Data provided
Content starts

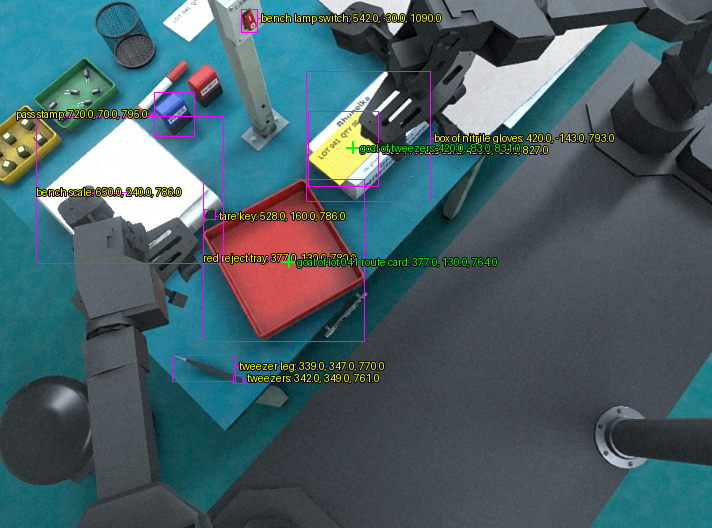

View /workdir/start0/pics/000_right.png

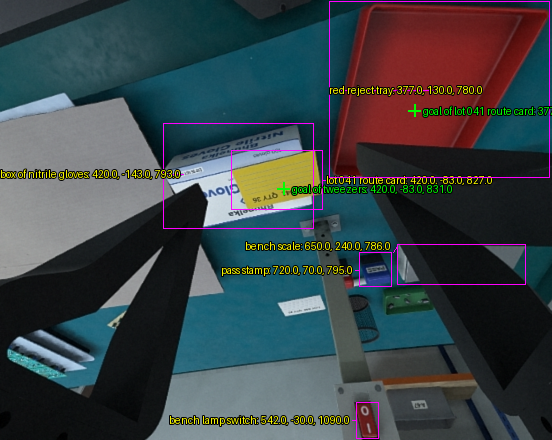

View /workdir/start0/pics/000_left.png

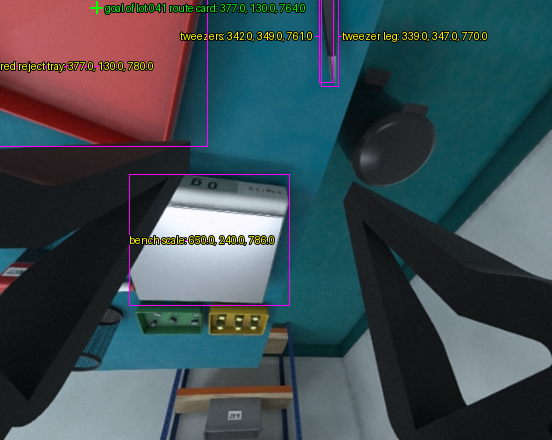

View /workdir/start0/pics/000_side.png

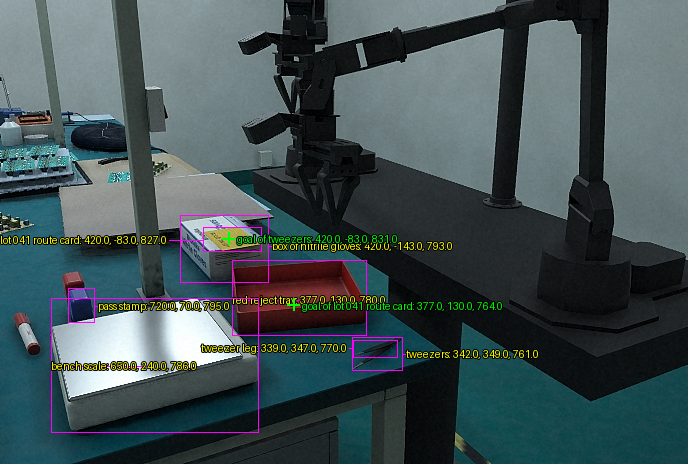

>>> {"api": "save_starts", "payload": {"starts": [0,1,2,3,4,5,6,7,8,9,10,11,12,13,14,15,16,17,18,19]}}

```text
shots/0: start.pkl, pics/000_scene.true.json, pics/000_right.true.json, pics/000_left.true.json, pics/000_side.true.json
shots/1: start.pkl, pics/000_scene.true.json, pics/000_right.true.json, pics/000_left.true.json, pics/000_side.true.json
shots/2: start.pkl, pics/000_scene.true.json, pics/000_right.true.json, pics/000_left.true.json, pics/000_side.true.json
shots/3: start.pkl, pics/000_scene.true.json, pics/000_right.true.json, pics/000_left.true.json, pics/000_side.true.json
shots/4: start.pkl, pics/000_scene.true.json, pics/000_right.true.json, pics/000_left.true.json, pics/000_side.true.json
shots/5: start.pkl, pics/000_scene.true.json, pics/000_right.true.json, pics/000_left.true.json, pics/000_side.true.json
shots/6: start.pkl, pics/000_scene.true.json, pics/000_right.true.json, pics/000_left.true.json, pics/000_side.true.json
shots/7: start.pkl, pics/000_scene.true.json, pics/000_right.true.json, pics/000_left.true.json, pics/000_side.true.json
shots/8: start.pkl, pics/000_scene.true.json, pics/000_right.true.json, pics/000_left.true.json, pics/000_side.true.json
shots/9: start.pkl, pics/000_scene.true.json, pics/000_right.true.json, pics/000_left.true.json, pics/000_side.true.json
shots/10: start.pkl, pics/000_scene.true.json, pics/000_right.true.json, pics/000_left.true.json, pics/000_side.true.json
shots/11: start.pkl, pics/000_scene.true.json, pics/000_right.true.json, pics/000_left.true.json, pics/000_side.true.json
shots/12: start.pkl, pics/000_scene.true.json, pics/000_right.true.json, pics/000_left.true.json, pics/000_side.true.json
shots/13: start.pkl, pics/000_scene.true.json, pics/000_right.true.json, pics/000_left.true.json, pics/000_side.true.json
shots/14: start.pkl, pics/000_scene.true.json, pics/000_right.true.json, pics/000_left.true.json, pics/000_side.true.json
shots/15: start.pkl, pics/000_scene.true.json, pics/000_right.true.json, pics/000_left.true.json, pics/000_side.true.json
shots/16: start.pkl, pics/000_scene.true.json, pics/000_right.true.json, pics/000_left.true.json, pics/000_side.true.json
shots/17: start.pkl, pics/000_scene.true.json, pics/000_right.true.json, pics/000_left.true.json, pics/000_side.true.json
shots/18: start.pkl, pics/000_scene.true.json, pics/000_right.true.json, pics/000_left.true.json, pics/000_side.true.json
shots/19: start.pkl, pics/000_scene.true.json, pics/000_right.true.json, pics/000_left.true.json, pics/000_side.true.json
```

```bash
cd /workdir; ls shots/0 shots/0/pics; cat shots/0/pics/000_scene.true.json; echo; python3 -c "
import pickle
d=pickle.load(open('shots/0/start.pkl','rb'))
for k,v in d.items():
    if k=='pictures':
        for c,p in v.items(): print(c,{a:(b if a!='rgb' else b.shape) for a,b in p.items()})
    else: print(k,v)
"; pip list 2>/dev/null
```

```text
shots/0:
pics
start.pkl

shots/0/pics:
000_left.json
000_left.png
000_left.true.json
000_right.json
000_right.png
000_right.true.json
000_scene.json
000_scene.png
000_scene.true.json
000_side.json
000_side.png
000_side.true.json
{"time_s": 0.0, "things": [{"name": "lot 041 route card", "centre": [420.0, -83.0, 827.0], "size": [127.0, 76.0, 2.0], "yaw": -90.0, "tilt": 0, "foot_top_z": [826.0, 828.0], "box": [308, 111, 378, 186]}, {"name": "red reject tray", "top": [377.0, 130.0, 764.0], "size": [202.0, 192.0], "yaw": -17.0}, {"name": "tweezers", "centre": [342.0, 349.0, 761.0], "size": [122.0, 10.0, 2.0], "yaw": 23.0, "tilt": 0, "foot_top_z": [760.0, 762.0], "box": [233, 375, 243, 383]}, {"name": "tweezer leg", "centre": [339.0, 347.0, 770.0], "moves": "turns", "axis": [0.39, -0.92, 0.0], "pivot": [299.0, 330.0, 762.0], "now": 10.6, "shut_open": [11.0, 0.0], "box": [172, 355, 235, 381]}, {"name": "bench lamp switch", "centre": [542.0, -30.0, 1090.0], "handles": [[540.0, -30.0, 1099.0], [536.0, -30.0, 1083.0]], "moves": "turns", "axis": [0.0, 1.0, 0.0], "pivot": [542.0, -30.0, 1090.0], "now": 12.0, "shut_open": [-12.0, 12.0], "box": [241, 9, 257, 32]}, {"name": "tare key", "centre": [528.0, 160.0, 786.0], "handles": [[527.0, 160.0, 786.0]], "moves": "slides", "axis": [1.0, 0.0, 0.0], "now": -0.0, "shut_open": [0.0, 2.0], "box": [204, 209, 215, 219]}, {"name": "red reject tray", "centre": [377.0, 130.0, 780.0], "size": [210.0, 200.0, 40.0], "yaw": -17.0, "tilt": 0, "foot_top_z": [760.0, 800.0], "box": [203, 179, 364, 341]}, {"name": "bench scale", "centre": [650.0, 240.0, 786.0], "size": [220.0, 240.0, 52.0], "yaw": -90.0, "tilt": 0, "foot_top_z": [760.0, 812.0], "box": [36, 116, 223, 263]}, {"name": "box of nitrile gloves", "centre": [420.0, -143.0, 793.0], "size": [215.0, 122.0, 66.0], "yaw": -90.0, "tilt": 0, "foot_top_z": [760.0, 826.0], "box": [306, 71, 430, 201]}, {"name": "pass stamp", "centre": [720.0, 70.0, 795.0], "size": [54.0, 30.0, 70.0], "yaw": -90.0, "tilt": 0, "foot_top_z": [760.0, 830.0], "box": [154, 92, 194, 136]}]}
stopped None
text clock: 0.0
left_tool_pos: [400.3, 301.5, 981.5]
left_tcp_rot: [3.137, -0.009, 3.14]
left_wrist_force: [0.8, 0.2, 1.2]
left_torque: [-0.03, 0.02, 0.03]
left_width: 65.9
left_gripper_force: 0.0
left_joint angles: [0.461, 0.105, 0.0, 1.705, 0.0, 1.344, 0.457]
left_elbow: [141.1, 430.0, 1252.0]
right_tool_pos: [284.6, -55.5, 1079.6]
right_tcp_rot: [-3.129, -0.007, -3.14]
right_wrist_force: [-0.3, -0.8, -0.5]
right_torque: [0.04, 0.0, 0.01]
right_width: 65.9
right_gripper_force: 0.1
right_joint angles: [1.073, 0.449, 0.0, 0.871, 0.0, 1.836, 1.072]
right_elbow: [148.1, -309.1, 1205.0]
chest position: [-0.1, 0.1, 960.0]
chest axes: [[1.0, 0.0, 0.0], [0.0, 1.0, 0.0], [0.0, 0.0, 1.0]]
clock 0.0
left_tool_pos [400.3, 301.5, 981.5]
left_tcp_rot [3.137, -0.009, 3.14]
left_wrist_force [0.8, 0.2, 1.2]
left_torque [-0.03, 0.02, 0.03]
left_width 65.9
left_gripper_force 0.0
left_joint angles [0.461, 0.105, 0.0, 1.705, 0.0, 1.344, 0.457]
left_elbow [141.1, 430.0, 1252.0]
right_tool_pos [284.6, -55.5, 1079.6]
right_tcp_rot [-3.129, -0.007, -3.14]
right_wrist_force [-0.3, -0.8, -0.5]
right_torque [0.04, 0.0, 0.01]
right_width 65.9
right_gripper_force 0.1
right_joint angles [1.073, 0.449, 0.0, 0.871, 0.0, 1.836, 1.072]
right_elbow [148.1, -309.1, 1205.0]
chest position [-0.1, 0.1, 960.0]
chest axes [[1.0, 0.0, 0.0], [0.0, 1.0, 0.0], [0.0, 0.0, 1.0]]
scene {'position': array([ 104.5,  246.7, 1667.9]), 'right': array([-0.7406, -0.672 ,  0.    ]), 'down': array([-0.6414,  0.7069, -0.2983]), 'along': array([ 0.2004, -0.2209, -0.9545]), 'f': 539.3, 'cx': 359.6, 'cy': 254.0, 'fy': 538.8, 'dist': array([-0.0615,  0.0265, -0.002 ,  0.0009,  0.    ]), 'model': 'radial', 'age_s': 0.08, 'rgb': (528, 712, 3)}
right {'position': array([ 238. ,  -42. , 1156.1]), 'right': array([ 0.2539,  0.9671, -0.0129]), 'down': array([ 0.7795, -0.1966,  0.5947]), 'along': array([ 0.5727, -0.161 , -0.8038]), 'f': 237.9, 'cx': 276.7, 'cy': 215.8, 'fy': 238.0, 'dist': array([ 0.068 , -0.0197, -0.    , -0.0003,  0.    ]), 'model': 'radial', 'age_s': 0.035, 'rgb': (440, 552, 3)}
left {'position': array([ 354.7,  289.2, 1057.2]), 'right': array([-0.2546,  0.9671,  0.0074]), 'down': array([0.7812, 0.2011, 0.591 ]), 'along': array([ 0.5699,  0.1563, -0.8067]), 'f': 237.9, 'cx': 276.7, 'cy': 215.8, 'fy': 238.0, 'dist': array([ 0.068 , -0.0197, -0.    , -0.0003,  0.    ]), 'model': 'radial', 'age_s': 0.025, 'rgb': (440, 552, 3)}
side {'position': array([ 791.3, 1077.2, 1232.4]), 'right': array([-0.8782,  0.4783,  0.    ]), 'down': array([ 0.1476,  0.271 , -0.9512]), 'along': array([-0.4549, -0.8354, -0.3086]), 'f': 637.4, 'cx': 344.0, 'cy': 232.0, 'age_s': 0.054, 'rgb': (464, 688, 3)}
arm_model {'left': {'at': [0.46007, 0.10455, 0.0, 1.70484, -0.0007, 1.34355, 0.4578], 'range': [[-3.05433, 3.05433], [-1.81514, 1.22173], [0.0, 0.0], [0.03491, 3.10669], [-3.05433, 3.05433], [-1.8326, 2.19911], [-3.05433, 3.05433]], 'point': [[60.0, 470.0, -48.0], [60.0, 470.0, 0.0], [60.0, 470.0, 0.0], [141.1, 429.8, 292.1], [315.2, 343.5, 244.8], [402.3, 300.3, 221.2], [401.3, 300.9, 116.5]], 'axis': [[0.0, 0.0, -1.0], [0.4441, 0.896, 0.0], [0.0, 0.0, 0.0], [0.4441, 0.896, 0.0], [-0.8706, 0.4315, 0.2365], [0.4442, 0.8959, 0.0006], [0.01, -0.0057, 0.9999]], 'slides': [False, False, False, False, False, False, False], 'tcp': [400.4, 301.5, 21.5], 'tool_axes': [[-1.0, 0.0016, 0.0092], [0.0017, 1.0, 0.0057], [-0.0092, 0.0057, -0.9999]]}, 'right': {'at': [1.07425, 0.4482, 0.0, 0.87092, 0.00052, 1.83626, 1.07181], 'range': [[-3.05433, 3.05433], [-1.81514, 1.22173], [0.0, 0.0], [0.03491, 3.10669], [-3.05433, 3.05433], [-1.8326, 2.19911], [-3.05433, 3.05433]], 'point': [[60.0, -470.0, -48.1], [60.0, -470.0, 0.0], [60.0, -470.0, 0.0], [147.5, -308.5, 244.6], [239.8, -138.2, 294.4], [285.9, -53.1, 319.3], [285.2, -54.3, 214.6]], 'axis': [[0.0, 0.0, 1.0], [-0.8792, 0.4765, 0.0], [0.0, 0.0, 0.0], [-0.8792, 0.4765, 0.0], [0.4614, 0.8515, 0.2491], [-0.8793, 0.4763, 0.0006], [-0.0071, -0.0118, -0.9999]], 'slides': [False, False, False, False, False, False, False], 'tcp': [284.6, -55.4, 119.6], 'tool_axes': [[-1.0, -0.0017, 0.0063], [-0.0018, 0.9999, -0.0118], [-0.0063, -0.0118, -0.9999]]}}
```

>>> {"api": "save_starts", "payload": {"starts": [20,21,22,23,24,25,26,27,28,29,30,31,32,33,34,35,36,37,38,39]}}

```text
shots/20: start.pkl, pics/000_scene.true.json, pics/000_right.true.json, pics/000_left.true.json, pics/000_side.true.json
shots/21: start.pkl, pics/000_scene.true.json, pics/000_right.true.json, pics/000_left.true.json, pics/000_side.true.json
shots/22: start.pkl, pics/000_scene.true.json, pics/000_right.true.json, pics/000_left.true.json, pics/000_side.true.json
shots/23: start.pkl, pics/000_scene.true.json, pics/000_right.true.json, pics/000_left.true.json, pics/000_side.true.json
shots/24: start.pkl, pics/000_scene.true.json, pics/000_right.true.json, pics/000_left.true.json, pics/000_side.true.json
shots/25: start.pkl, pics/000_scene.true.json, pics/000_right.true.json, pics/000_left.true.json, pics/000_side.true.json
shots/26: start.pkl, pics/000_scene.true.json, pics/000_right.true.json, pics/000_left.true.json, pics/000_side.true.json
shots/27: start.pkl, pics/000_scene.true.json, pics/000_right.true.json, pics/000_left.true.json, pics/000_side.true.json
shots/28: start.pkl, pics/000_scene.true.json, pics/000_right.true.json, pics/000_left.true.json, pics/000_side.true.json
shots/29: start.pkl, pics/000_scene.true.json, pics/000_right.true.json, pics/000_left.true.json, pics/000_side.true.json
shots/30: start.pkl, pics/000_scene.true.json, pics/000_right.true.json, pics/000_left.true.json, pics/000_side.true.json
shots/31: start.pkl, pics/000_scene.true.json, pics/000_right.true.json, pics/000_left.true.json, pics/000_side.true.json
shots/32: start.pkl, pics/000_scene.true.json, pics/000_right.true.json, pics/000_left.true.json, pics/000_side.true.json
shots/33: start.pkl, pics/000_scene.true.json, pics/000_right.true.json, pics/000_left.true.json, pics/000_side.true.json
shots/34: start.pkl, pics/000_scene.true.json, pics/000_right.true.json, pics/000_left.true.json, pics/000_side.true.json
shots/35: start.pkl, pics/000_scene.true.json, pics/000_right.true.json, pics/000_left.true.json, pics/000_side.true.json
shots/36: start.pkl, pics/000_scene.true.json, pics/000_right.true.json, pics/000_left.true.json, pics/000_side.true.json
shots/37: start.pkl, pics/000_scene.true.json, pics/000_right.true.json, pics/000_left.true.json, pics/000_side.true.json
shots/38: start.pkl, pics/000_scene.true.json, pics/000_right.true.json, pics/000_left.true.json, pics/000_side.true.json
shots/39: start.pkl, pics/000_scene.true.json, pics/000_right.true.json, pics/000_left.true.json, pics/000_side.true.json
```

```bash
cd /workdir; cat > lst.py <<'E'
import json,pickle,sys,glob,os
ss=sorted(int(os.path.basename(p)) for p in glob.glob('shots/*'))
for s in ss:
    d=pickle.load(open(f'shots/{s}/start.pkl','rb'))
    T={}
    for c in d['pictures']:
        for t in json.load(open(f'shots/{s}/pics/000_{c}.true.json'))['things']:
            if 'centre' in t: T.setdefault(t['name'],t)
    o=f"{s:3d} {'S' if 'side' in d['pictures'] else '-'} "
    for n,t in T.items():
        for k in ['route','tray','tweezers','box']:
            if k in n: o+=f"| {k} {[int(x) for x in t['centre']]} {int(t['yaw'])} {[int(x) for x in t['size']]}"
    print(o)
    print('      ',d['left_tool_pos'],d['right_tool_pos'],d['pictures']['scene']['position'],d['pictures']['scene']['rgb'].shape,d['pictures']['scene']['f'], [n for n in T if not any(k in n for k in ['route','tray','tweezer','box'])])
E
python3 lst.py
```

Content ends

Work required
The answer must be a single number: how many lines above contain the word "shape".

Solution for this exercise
2